Back to the Beatles. On the advice of my friend Sylvie, I had pre-booked the National Trust’s tour to the homes where John Lennon and Paul McCartney grew up. Only this tour lets you inside both houses with two excellent guides who take you through what it was like growing up in these houses and their early years and you get to see the rooms where many well known early tunes were written. Lots of great photos inside taken my Paul’s brother Mike and all sorts of stories too. Both of them lost a parent when they were young. It was very cool and interesting – has to be pre-booked online. Lasted 2.5 hours.

The houses where John and Paul grew up. Only John gets the blue plaque – you have to be dead for more than 20 years for one of them.

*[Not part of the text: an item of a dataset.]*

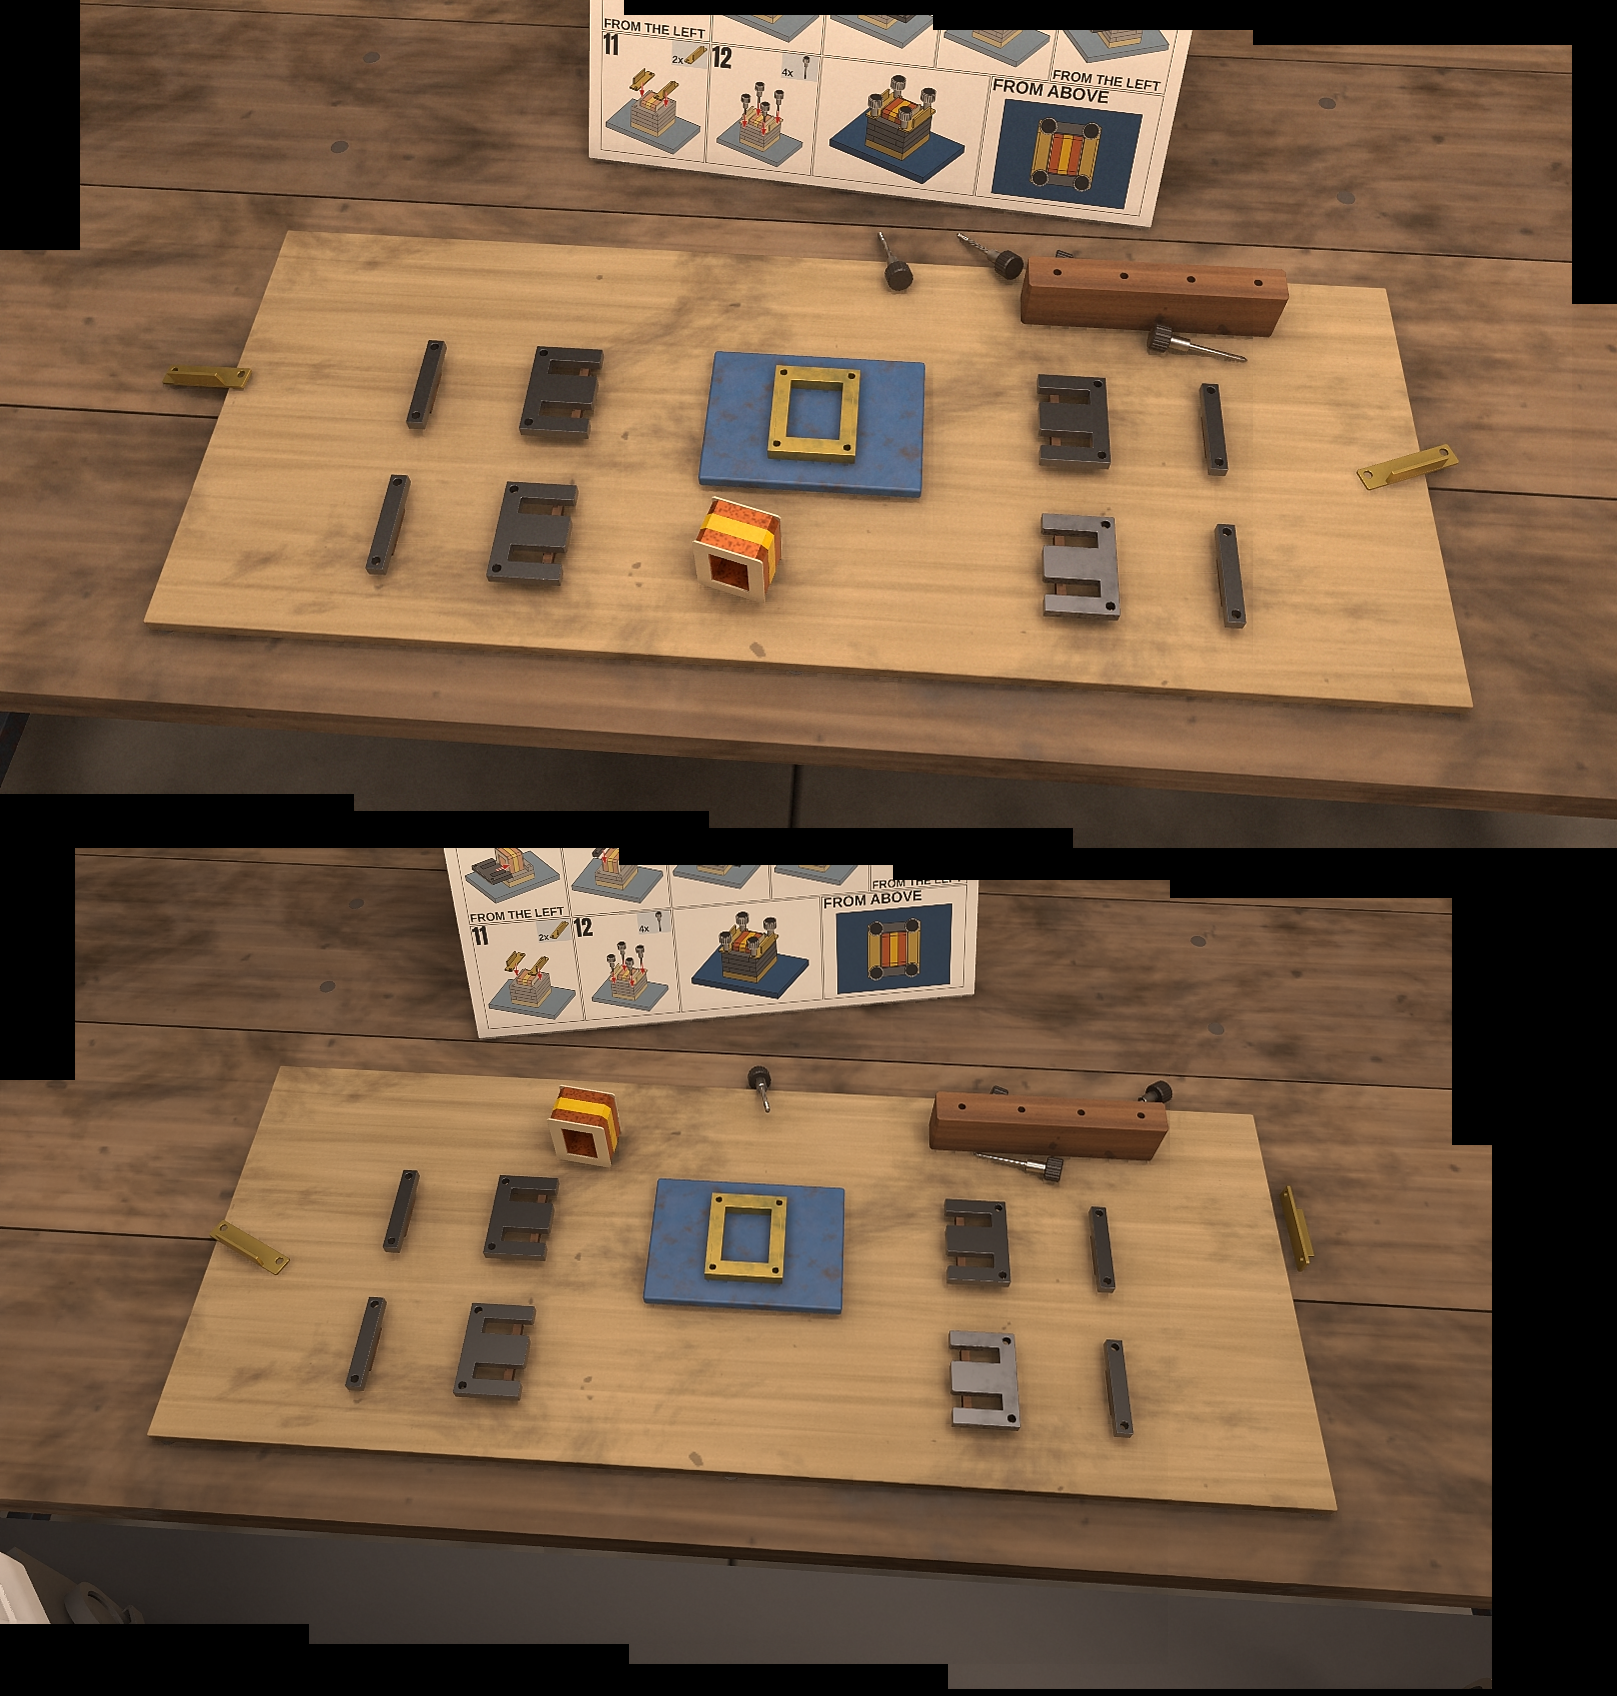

Again on the advice of my friend Ann this time I took the Mersey Metro to Port Sunlight about 20 minutes away. This is where what is now known as Unilever started his empire but what makes him and this place so interesting is that he didn’t just build a soap factory but he also built an entire village, school, church, pub, leisure centre etc for his workers and as long as they retired with the company they could stay in their houses. He also introduced old age pensions and medical cover and allowed women to work (but only if they were single or widowed:) – it was the late 1800s! Beautiful place where people still live and work at the factory and locally. Everyone from the royal family at the time and beyond came to visit this experiment!

Lord Lever understood the power of advertising – both locally and globally. Love the fancy gear they ladies are wearing to do the washing!

The grounds and some of the houses in Port Sunlight

All the houses are different in design and so are the front door colours. Individuality was encouraged.

The Lever soap factory and people working in it today

Also good to stop by at the Lady Lever art gallery – also funded by him. Great art collection.

Lady Lever Gallery at Port Sunlight

Now that I had figured out the Mersey Metro system I decided to get good use out of my GBP 5.30 unlimited day pass and headed out to Crosby to see Another Place by Anthony Gormley on 1.5 miles of fabulous beach. I’d been advised to check to tides so that I could see all the 100 life size male nudes that are scattered at various points (some disappear as the tide comes in which would be very Reggie Perrin to see). It is well worth visiting – walking along the beach was lovely as it was a warm day and these pieces are very thought provoking. This was his first (and was meant to be temporary) large installation of nude men – there are a few different ones around the world now.

A visit to a local theatre is always a must whenever I can make it happen so was pleased to visit the Liverpool Empire theatre (holds 2500 people) to see the Motown Story – seen it before; liked it then, liked it now.

Final art gallery visit was to the Walker Gallery (Liverpool is pretty darned good for art and culture). Excellent and broad collection of masters and also a lot of pre-raphaelite which I am quite fond of – so here we go.

Rembrandt and Cranach to name a couple of the famous names!

Love all this whimsy and color

More pre Raphael it’s plus the tinted Venus (kind of browny colored to look more human?) and a Lucien Freud

Also the famous “When did you last see your Father painting is here”

So yes I crammed a lot into my 3.5 days here but still had plenty of time to enjoy what I visited. Highly recommended that you visit Liverpool for something different.